- Directed by: Atef Salem
- Starring: Samira Ahmed
- Release date: July 1967;
- Running time: 120 minutes
- Country: Egypt
- Language: Arabic

= Khan El Khalili =

1967 film

Khan El Khalili (خان الخليلي) is a 1967 Egyptian drama film directed by Atef Salem. It was entered into the 5th Moscow International Film Festival. It is based on Naguib Mahfouz’s 1945 novel of the same name.

==Cast==
- Samira Ahmed (Nawal)
- Imad Hamdi (Ahmed)
- Hassan Youssef (Rushdi)
- Abdel Waress Assar (Walid)
- Hussein al-Meliguy
- Taheyya Kariokka
- Mohamed Reda (Professor Nono)
- Mohammed Tawfik
- Anwar al-Khawan
- Amal Zayed (mother)
- Helmi Hilaly
- Saad Qutb
- Zuhair Sabry
- Abdel Ghani Nagdi
- Hussein Ismail
- Abdelmonem Ismail
- Abdel Moneim Bassioni
- Muhammad Mandour
- Tawfik El Deken
- Abdel Khalek Saleh
- Ali Al Ghandour
- Samia Roshdi
- Abdel Azim Abdel Haq
- Abdel Bader Al Deen
- Atef Makram (child)
- George Sidhom
- Nahed Sabri

==Synopsis==
Ahmed is forced to interrupt his studies to support his family and help his younger brother Rushdi complete his education.
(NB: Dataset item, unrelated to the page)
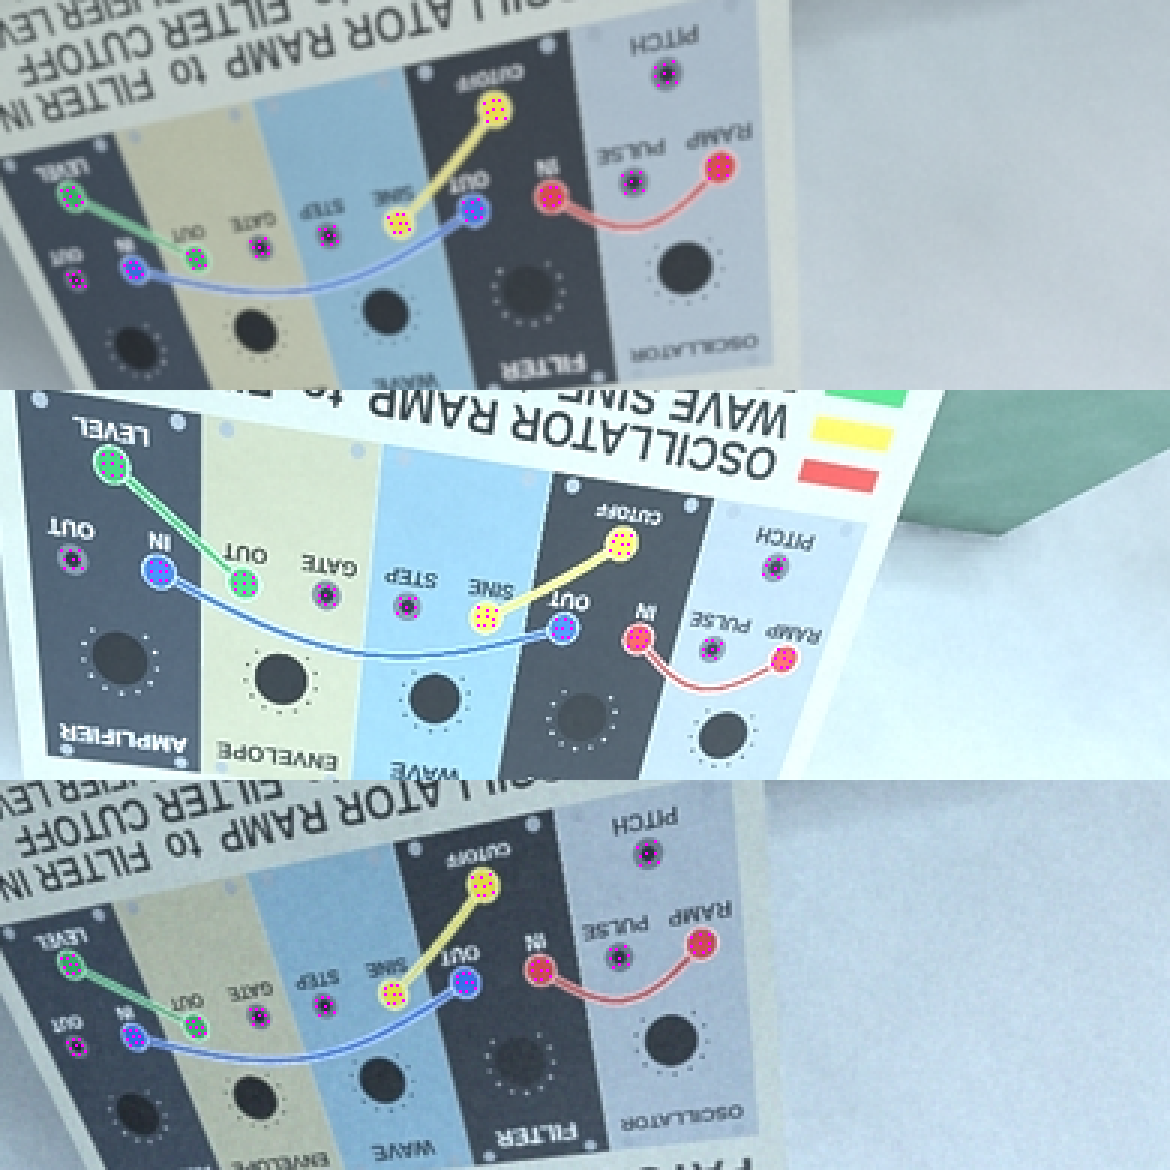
He moves with his family from the El Sakkakini neighborhood of Cairo to the area of the Khan el-Khalili bazaar, where he gets to know the residents, including a professor named Nono who has lived there his entire life. Despite Rushdi’s frivolous life of diversions, he completes his education and becomes Ahmed’s sole accomplishment, albeit vicariously. Ahmed begins looking for love and finds it in their neighbor Nawal, but experiences a rude awakening when she falls for Rushdi. Looking for distraction, Ahmed goes with Nono to live with his ne’er-do-well friend Walid. Rushdi contracts tuberculosis as a result of his disreputable behavior, leaving everyone’s life in shambles.